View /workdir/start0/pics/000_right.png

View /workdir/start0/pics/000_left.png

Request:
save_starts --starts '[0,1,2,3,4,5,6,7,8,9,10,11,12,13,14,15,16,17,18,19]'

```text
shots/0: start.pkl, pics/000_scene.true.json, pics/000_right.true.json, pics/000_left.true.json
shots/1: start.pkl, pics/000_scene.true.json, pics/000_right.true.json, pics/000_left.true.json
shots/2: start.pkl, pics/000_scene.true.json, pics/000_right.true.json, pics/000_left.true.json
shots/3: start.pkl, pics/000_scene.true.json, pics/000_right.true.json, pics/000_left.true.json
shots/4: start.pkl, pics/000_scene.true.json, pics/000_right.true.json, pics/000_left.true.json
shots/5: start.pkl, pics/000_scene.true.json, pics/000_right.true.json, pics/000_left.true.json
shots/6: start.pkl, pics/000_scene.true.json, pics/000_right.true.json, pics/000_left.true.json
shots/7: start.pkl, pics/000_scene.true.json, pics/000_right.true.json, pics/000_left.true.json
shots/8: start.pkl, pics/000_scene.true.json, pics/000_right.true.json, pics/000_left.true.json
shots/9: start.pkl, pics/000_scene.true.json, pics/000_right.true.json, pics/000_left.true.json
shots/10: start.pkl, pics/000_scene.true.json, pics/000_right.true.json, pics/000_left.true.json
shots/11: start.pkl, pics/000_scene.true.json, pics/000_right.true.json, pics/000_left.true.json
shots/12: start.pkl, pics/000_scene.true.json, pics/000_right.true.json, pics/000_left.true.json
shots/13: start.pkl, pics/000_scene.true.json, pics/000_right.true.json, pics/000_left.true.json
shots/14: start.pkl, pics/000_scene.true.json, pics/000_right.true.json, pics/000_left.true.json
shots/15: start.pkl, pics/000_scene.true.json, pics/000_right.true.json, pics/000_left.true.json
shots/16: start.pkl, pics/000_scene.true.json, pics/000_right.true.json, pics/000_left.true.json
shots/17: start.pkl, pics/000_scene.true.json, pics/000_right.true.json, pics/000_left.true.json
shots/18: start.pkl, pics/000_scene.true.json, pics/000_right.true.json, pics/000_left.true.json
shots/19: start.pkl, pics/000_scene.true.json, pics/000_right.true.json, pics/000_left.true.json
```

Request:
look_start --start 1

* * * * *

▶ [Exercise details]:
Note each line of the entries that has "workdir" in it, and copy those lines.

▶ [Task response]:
View /workdir/start0/pics/000_right.png
View /workdir/start0/pics/000_left.png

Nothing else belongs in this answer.